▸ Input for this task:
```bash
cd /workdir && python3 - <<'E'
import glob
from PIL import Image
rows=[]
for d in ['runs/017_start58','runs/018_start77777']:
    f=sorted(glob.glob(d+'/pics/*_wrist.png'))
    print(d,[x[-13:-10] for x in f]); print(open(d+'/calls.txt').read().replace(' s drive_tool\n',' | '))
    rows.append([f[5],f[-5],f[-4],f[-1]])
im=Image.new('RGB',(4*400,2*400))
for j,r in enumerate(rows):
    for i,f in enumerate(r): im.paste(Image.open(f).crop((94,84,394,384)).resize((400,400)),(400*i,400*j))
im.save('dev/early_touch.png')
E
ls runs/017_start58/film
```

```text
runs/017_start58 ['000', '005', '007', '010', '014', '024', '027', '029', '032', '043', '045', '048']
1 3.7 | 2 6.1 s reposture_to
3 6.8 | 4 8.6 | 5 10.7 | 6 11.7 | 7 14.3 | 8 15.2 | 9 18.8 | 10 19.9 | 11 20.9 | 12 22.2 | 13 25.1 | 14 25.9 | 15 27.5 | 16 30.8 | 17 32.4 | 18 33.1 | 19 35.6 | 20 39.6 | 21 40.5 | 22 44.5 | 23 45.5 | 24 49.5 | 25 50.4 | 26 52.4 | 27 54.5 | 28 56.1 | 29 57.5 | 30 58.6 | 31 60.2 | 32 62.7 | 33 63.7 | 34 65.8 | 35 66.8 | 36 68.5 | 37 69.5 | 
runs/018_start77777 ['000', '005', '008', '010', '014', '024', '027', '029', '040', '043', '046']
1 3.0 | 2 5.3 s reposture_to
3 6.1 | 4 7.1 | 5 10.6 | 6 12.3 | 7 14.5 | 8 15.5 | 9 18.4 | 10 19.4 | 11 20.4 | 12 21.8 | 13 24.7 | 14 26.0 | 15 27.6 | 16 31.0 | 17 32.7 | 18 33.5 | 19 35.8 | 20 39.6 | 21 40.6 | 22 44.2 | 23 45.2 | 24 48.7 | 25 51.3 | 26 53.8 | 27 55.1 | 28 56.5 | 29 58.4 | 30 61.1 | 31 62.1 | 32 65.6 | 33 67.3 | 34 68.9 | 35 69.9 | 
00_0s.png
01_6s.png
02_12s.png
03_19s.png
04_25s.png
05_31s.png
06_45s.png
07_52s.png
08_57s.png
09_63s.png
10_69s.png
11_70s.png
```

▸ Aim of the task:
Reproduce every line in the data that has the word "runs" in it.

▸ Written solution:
for d in ['runs/017_start58','runs/018_start77777']:
ls runs/017_start58/film
runs/017_start58 ['000', '005', '007', '010', '014', '024', '027', '029', '032', '043', '045', '048']
runs/018_start77777 ['000', '005', '008', '010', '014', '024', '027', '029', '040', '043', '046']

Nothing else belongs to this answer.